Cassandre Bliot, Guillaume Lescaut, Zishan Butt et Samir Maizat insistent tous sur le fait que « rien n’est figé », que chaque pôle sera coordonné par un « référent » et non par un chef, car « on n’est pas dans une entreprise », même si « les référents ont des responsabilités », précise Zishan Butt. Et Guillaume Lescaut de préciser que l’« on n’est pas obligé de participer à un pôle » pour autant.
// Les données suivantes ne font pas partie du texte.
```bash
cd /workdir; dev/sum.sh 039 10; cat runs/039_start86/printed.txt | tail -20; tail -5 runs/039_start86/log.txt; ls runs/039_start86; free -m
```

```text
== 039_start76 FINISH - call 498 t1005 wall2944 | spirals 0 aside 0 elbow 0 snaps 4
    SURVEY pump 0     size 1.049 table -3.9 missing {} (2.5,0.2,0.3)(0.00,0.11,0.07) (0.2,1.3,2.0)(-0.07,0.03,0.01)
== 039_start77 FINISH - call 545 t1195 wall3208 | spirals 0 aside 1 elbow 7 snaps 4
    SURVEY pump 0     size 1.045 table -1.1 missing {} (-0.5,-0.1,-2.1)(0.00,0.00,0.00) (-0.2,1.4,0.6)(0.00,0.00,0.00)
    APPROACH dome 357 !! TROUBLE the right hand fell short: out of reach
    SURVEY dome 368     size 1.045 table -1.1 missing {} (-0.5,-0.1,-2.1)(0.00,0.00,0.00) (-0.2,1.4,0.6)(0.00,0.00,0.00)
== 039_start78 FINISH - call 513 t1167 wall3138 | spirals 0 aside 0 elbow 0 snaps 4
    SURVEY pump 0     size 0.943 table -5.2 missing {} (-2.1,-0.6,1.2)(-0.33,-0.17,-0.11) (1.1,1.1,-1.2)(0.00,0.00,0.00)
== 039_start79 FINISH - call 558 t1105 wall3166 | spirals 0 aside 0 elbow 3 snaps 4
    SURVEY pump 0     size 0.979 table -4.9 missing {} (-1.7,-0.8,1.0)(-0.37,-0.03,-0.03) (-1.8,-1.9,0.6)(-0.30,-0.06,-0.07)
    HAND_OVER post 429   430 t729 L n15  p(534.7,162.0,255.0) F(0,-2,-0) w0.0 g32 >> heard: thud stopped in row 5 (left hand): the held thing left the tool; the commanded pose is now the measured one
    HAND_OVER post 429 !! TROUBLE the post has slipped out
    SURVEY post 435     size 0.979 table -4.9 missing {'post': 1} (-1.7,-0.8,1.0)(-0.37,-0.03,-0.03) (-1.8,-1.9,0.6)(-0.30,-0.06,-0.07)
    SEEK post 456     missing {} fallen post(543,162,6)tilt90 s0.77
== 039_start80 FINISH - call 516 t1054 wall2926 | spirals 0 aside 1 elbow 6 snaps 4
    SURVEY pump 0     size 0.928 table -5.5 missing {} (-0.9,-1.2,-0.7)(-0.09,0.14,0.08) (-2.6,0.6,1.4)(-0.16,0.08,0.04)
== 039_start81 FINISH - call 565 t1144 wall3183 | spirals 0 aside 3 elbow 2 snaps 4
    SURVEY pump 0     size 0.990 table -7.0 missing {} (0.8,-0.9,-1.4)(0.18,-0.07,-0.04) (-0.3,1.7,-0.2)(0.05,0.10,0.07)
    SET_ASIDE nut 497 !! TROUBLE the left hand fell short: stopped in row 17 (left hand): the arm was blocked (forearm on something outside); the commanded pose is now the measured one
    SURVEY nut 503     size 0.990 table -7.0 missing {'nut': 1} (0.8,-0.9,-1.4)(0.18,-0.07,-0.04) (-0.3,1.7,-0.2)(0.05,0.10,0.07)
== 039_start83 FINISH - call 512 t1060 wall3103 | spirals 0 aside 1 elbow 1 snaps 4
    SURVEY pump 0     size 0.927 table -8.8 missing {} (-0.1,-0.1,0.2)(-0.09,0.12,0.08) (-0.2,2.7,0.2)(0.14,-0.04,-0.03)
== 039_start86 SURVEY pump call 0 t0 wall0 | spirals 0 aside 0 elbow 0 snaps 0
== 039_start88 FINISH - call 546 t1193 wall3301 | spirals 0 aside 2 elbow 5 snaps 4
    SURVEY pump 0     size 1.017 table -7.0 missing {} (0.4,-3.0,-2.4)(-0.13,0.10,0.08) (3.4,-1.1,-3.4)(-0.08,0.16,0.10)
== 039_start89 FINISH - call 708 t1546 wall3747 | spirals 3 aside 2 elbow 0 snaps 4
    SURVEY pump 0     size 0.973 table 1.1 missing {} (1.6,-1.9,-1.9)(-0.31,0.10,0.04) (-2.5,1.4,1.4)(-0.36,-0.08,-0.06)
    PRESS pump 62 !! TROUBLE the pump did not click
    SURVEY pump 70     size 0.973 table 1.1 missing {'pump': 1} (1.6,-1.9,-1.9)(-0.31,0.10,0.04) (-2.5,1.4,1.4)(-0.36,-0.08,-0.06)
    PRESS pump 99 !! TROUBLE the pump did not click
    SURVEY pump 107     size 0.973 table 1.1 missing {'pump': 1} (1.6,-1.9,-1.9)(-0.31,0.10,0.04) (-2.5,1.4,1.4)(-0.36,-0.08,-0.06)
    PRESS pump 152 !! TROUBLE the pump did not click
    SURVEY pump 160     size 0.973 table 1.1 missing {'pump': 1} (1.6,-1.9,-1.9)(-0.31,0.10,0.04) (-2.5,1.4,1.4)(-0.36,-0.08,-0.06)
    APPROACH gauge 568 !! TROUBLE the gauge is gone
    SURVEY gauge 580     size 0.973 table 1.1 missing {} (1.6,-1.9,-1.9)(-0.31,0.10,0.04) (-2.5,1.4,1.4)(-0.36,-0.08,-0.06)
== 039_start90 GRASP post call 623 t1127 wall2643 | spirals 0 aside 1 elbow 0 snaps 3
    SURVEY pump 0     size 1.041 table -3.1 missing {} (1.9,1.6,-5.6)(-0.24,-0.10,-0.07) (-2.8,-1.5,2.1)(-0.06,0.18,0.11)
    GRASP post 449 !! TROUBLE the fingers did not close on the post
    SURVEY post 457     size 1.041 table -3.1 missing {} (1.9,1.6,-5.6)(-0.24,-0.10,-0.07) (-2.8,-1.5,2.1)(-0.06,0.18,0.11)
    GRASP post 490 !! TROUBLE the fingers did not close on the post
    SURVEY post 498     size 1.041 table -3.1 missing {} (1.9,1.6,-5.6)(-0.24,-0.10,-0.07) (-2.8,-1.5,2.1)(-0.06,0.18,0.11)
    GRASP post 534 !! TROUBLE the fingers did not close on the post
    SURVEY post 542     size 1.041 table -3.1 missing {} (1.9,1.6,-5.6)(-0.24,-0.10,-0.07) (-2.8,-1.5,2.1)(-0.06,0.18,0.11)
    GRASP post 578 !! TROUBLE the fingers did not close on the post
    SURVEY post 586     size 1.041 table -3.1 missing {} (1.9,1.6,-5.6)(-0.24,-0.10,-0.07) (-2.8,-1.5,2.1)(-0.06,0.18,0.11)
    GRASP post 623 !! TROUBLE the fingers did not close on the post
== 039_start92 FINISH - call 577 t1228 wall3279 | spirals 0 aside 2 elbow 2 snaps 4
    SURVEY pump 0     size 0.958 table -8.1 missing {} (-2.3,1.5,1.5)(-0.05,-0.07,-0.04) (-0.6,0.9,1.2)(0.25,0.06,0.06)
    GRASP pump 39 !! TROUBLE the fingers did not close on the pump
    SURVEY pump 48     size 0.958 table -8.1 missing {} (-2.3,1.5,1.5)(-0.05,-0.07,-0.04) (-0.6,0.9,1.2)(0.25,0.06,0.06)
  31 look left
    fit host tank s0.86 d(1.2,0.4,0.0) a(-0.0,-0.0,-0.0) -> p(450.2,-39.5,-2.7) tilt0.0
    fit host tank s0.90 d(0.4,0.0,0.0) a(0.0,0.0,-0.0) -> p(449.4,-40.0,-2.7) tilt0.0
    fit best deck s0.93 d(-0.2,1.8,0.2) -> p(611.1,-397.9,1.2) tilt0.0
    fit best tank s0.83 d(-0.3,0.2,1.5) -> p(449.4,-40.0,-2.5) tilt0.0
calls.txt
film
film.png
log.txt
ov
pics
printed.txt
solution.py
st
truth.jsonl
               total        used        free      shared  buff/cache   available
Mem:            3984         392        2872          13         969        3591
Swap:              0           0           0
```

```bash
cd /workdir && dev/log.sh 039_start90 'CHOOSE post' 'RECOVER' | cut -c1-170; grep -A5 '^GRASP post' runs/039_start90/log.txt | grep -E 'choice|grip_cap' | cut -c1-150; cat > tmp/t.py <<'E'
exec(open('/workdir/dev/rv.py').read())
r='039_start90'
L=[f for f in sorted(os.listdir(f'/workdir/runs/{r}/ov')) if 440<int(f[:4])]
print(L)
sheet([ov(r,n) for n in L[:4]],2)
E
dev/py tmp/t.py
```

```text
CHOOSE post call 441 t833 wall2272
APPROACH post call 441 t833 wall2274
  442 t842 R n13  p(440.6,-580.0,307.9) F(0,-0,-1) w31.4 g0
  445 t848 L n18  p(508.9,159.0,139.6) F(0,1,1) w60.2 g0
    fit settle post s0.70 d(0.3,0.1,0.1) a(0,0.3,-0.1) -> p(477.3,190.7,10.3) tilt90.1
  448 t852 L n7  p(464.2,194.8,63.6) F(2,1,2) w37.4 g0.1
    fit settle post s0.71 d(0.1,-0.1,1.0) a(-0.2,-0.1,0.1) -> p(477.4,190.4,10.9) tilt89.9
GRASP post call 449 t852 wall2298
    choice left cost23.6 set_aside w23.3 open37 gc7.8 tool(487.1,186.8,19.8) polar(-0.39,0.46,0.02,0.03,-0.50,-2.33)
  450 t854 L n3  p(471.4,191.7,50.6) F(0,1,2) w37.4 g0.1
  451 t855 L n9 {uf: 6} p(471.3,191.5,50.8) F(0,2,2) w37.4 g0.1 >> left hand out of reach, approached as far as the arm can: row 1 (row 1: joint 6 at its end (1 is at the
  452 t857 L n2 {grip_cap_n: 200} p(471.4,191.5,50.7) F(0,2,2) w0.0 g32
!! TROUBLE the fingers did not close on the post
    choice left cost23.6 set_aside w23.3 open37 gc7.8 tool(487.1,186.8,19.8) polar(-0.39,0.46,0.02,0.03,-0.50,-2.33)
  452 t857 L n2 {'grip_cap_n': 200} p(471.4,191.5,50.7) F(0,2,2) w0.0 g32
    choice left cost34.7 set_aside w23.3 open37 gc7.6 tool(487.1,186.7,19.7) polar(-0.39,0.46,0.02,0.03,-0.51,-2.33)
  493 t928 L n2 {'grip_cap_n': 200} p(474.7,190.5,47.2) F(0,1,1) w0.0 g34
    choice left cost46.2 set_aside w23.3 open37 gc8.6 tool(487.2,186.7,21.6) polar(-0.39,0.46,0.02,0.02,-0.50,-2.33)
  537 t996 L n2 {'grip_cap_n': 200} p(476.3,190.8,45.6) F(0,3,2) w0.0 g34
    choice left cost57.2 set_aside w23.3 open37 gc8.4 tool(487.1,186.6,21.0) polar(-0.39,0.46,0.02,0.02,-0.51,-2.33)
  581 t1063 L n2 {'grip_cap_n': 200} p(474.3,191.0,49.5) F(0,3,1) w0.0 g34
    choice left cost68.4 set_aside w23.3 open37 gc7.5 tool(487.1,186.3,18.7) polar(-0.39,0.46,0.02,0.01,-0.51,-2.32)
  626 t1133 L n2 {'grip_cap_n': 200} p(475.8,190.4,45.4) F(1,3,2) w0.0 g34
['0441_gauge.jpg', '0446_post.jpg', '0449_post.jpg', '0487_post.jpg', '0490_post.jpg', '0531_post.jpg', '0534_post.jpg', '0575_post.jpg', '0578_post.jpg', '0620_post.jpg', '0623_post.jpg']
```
Le projet de co-construction qui occupe tous les esprits est assez ambitieux : « Tant que le programme n’est pas amendé par nous et toutes les personnes rencontrées, alors il n’est pas définitif », selon Cassandre Bliot.Mais Samir Maizat tempère : « J’ai peur que les gens se disent que l’on n’a pas de programme. Mais si, on en a un, c’est juste qu’on va en discuter. On veut construire et pas imposer. On va faire de la politique autrement. Les personnes qui me disent : “Si je vote, tu me promets quoi ?”, je leur réponds : “Il vaut mieux que tu ailles voter pour quelqu’un d’autre, on n’est pas dans ce délire-là.” »

Il est quasiment 22 heures  quand la réunion prend fin. Le calendrier inquiète. Certains craignent en effet de ne pas avoir le temps de « co-construire » le programme. Mais des réunions vont se tenir chaque semaine et des tracts seront distribués sur le marché dès le week-end suivant. La bataille s’annonce rude.